Since the second week of July, Ethereum (ETH) has been showing a downward trend. According to experts, the mid-August decline has further expanded this negative aspect, but bulls are showing signs of exhaustion. Recent findings indicate that accumulation is gaining momentum. So, what is the current situation in Ethereum, the leading smart contract platform?
ETH has been experiencing sideways price movement in the past few days, which could indicate a pause in bearish sentiment. According to the latest warning from Glassnode, individual addresses are accumulating at current levels.
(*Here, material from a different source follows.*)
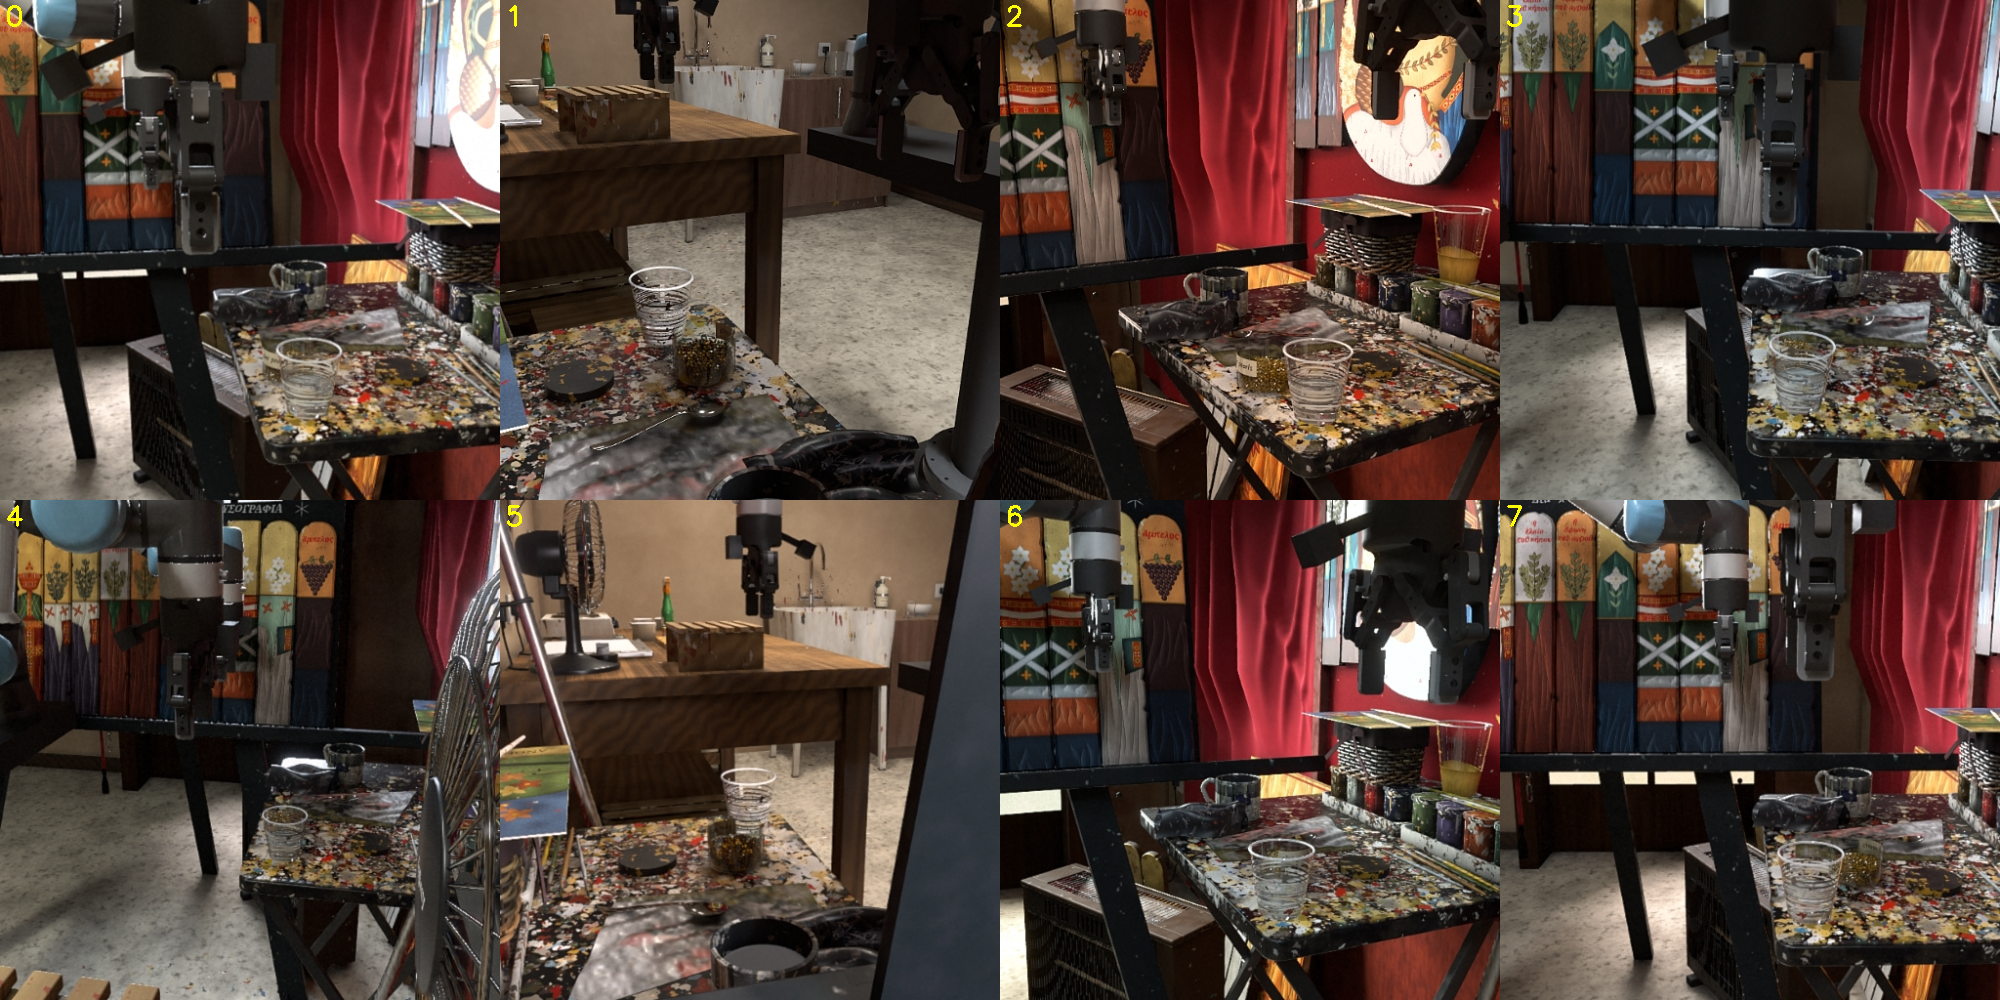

The warning reveals that Ethereum addresses holding at least 10 ETH have reached the highest level in four weeks. These data were an indication that ETH investors are regaining confidence in the market. This observation was further supported by the observation that ETH balances on exchanges have reached their lowest level in years.
ETH balances on exchanges are at the same level as in 2016. This observation is also positive in terms of a long-term bullish outlook as it confirms a long-term trend. Despite these data, ETH bulls are currently suppressed. This situation may imply that the current accumulation levels may not be strong enough for a significant rally. The reason for this is likely the concern among investors, especially considering the threat of rising interest rates, that the downward movement may continue.
The current state of demand in the derivatives market can highlight the aforementioned concern. As we have often observed recently, a significant price drop attracts significant demand. However, this price drop was characterized by heavy liquidations. Further threats of negativity and ensuing uncertainty have led to a decline in open positions of ETH options. The estimated leverage ratio for ETH is currently at its lowest level in the past four weeks, also emphasizing the low appetite for the cryptocurrency.
However, those preventing a rally seem to be the usual suspects. Addresses in the 1,000 and 10,000 ETH categories contributed to selling pressure by losing some of their cryptocurrencies. Although there is a threat of further decline, investors should not forget that the next FOMC meeting is scheduled for the second half of September. This could mean an opportunity for bulls to gain dominance in the market. However, considering the current whale activity, investors need to pay attention to when whales will start turning, as it could indicate the beginning of a relief rally.